Tribunal Administratif de Paris — Décision N° TA75-2608016

mardi 24 mars 2026

JuridictionTribunal Administratif de Paris
SectionTribunal Administratif de Paris
N° DossierTA75-2608016
TypeDécision
RecoursExcès de pouvoir
PublicationD
Avocat requérantHAIK

Résumé IA

**Sujet principal** : Demande de suspension en référé d'un refus de renouvellement de titre de séjour étudiant pour une ressortissante algérienne. **Juridiction** : Tribunal administratif de Paris (formation de référé). **Solution retenue** : Le juge des référés a rejeté la demande de suspension. Il a estimé que, malgré la situation d'urgence liée à l'irrégularité du séjour, la requérante n'avait pas soulevé de moyen créant un doute sérieux sur la légalité de la décision préfectorale. **Textes appliqués** : La décision s'appuie principalement sur les conditions de l'article L. 521-1 du code de justice administrative (urgence et doute sérieux sur la légalité).
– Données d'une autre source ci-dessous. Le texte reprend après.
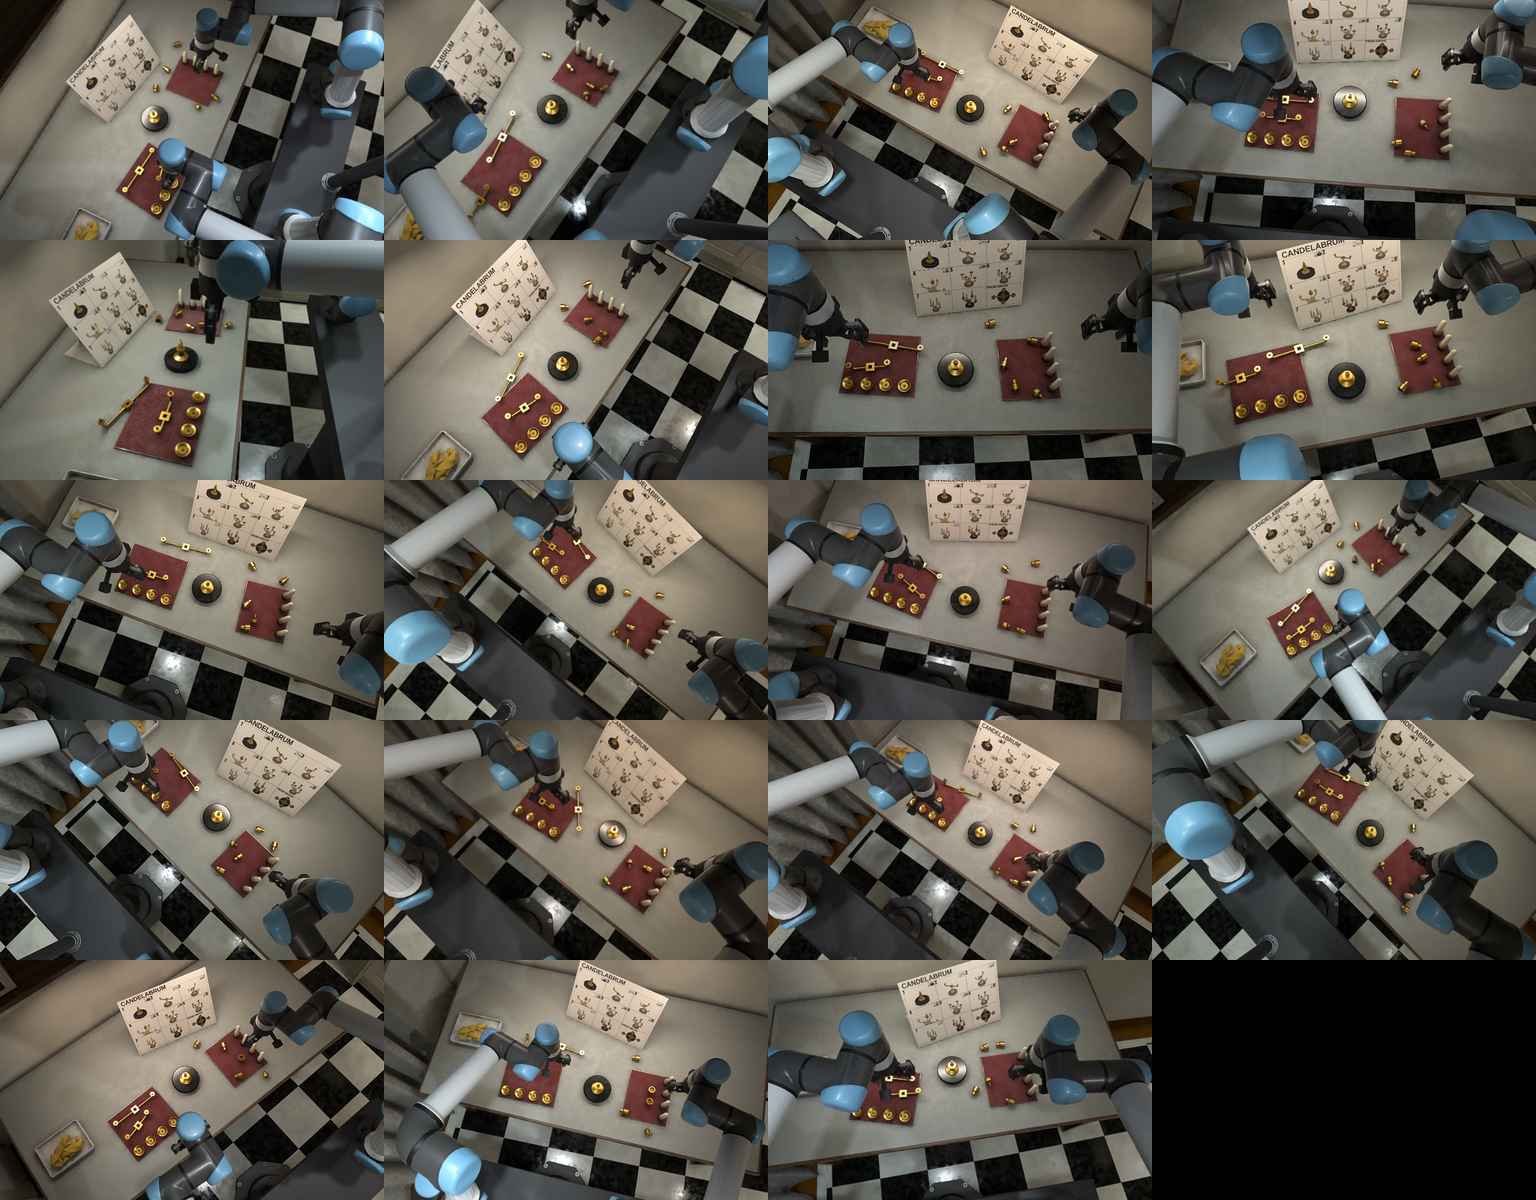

Elle examine également le fondement du refus au regard du code de l'entrée et du séjour des étrangers et du droit d'asile, et non de l'accord franco-algérien de 1968 invoqué par la requérante.

Texte intégral

Vu la procédure suivante :

Par une requête, enregistrée le 16 mars 2026 et des pièces complémentaires, enregistrées le 23 mars 2028, Mme A... B..., représentée par Me Haik, demande à la juge des référés, sur le fondement des dispositions de l’article L. 521-1 du code de justice administrative :

1°) d’ordonner la suspension de l’exécution de la décision du 13 janvier 2026 par laquelle le préfet de police a rejeté sa demande de renouvellement de titre de séjour ;

2°) d’enjoindre au préfet de police de lui délivrer une autorisation provisoire de séjour et de travail dans un délai d’un mois à compter de la notification de l’ordonnance à intervenir, sous astreinte de 50 euros par jour de retard, jusqu’à ce qu’il soit statué sur la requête en annulation ;

3°) d’enjoindre, à défaut, au préfet de police de procéder au réexamen de sa situation dans le délai de quinze jours à compter de la notification de l’ordonnance à intervenir, sous astreinte de 50 euros par jour de retard et de lui délivrer, dans l’attente, une autorisation provisoire de séjour et de travail ;

4°) de mettre à la charge de l’Etat la somme de 1 200 euros au titre de l’article L. 761-1 du code de justice administrative.

Elle soutient que :

Sur l’urgence :
- la présomption d’urgence lui est acquise dès lors qu’il s’agit d’un refus de renouvellement de titre de séjour et qu’elle se trouve en situation irrégulière depuis l’expiration de son attestation de prolongation d’instruction.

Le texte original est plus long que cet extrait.